By 2007, Kandell testified that the organization sought to more formally structure the community element as distinct from OneTaste’s business retreats and courses—a process that he said was gradual.

Testimony showed that many of OneTaste’s team members had feet on both sides of these lines—sometimes as volunteers, or as customers, or as staff. The radical ideas about communication and sexuality that played a role in distinguishing the group in earlier favorable press and public reception have also played a role in the government’s case against it.

Kandell testified that he thought the word “manipulation” had unfairly “negative connotations,” and he defined it as simply “directing towards a higher goal” or “past their own perceived abilities and limitations.” Prosecutors argued that because OneTaste’s team “pushed people past their comfort zones” for sales, as Kandell testified, the team was criminally conspiring to “manipulate staff into working longer hours and working harder.”

OneTaste also assigned some community members “handlers” for attending to widely varied personal needs—from cooking and cleaning to sexual activity. In particular, multiple OneTaste community members testified that they’d been assigned as a “handler” to Reese Jones, a client of OneTaste, who would later date Daedone and also make a loan to the company. All testified that they didn’t turn down the request—only one voiced not wanting to participate “at the end” of their time.

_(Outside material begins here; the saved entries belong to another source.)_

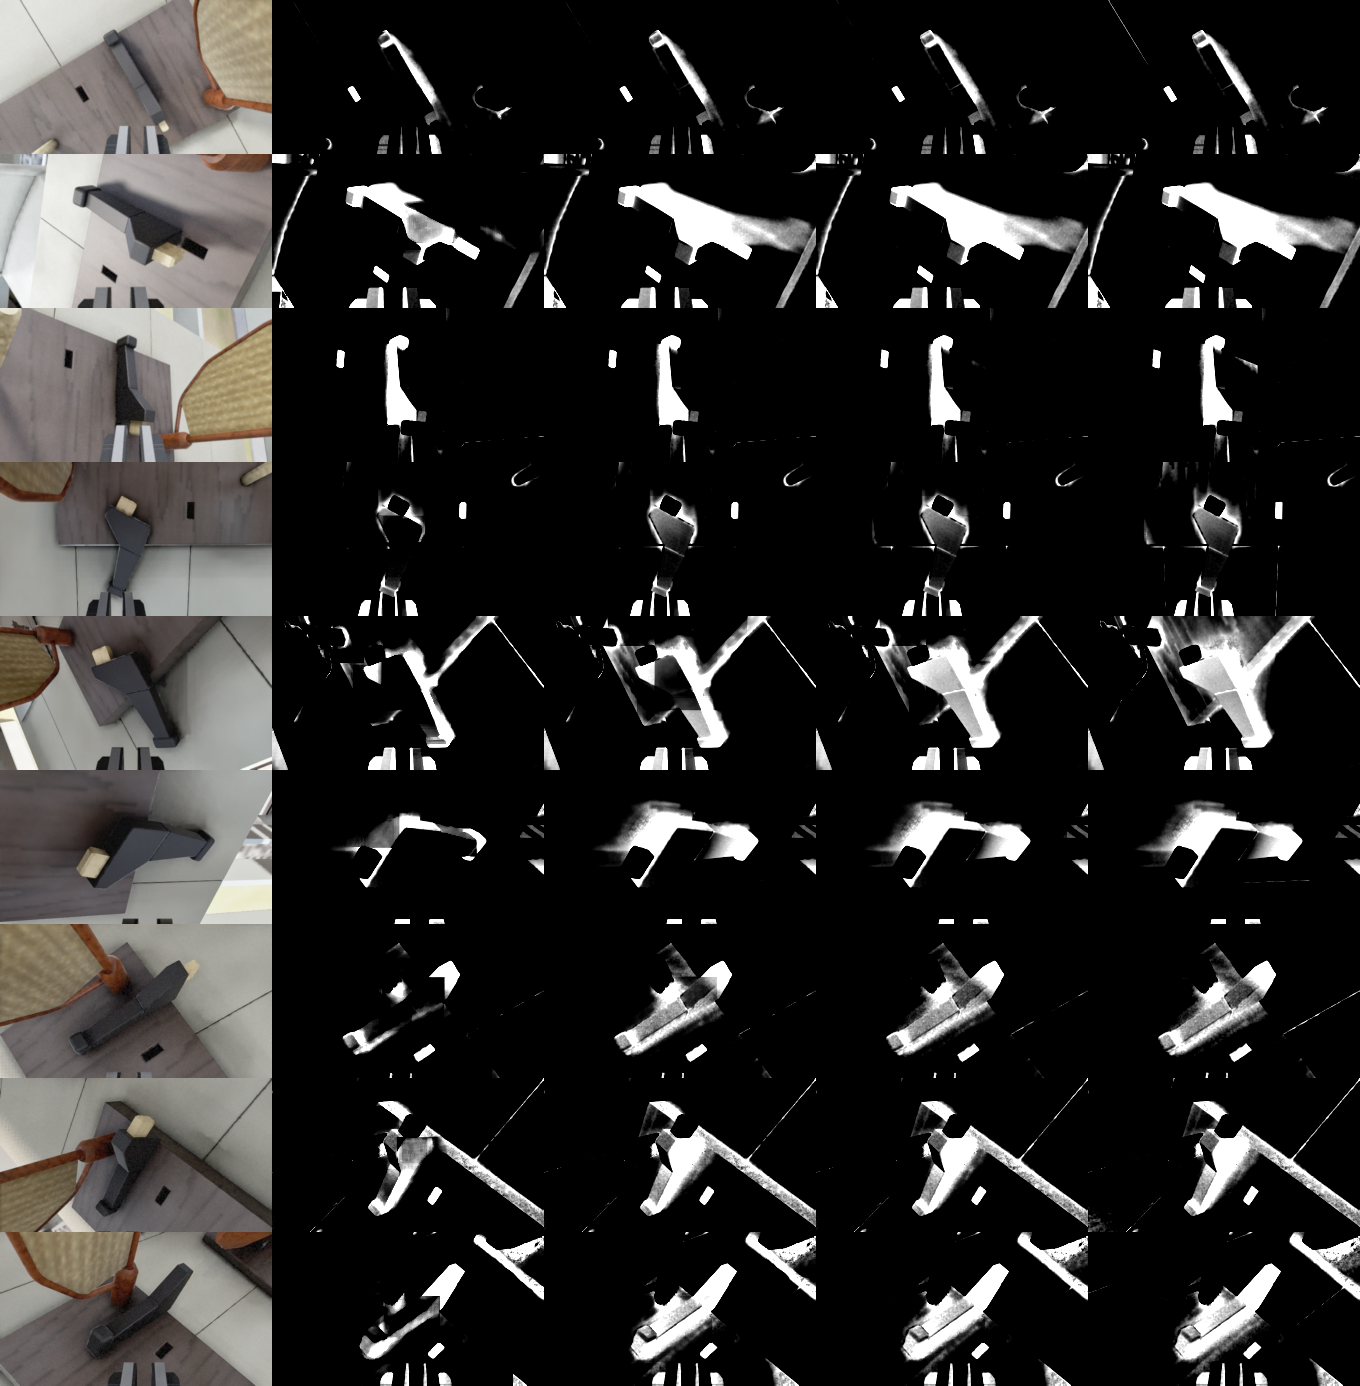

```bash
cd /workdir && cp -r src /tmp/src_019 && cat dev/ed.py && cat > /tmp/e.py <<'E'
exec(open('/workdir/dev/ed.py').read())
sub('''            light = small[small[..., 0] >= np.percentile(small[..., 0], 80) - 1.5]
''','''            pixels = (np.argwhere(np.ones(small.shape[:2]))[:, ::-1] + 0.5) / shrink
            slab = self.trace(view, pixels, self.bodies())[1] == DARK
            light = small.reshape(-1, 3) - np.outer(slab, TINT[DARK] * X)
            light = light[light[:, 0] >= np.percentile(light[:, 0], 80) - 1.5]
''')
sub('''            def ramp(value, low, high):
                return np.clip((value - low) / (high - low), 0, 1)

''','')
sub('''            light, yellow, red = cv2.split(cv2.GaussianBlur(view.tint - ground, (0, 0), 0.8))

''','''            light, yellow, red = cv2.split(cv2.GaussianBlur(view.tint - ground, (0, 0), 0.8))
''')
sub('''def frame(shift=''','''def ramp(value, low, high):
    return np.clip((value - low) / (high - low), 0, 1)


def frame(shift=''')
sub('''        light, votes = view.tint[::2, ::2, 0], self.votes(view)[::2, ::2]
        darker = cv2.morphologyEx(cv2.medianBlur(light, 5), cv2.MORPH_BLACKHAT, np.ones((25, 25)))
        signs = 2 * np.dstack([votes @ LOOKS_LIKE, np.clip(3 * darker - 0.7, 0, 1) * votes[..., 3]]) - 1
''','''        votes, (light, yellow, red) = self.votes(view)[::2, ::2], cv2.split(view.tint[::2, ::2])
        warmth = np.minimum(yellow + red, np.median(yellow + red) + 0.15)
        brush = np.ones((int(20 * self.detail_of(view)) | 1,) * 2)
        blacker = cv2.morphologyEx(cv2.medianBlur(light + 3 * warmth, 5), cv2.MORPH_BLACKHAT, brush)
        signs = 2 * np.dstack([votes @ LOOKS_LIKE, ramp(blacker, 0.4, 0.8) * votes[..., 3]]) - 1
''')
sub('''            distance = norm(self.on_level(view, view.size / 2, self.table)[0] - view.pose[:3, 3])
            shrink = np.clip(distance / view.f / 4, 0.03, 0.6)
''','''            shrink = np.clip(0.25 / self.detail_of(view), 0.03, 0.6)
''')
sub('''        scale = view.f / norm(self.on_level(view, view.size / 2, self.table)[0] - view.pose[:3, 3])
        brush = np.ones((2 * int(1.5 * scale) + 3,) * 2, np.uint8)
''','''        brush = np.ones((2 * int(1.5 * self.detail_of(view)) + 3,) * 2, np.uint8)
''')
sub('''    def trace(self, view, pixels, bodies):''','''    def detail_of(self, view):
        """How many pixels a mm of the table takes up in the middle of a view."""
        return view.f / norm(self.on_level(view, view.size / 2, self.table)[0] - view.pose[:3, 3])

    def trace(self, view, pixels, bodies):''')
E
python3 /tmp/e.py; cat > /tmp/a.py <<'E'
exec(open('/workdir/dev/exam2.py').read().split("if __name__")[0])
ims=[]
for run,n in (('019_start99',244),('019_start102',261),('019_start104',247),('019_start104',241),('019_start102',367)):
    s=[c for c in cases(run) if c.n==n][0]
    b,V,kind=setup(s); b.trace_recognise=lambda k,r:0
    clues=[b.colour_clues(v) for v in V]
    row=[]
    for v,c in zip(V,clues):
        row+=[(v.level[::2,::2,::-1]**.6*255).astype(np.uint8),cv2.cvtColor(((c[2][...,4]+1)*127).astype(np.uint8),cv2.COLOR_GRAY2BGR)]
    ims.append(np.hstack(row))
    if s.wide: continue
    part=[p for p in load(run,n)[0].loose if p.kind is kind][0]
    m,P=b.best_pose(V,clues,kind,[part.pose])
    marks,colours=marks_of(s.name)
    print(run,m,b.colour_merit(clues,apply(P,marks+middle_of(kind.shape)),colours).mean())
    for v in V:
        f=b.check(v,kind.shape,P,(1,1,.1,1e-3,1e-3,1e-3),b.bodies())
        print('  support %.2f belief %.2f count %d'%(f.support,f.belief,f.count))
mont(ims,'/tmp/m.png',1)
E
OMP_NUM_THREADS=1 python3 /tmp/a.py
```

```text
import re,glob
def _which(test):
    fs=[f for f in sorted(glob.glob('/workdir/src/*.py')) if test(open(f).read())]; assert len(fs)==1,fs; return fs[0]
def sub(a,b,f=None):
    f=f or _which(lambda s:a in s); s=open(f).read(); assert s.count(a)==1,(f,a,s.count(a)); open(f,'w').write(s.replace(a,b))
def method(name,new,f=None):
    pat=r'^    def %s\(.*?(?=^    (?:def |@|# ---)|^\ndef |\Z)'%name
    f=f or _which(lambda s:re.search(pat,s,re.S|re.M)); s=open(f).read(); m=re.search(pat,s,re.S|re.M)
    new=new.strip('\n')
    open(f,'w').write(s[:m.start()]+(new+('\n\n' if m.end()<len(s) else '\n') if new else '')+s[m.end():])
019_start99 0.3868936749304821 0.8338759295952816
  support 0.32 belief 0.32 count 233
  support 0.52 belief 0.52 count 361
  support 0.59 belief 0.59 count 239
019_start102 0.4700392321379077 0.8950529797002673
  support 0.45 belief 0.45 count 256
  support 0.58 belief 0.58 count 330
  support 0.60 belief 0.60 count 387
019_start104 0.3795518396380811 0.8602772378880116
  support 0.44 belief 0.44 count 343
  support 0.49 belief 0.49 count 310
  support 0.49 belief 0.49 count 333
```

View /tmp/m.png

One witness testified that because Daedone taught that “the most powerful version” of herself could be reached by “letting go” of her preferences, she worried she’d face “shaming” and “disapproval” for saying no to suggestions and be “put in the doghouse socially and professionally.” She testified that it would be “like death” to her position in the world of OneTaste because it was such a “big deal” to be offered the opportunity. The defense has argued that this amounts to “fear of being kicked out of the group chat” and “loss of social status,” which didn’t amount to serious harm or the threat of it.

Multiple witnesses testified that they’d taken on five-figure debts to take courses and that OneTaste team and community members had encouraged them.

Daedone and Cherwitz, the government argued, “caused her severe psychological harm” and coerced Gill into performing sexual labor because she was afraid of Daedone.

Testimony thus far may not reflect the general experience of OneTaste community members or where the alleged victims would be if not for their interaction with OneTaste.

The Court has blocked testimony regarding positive experiences with OneTaste on the grounds that no matter how infrequent abuses may be, they would still be criminal. Also, as argued by the defense, many of the victims who sought OneTaste’s teaching and community brought the behaviors or mental health issues cited as scandalizing evidence with them to OneTaste.

Revolver will continue reporting through the verdict.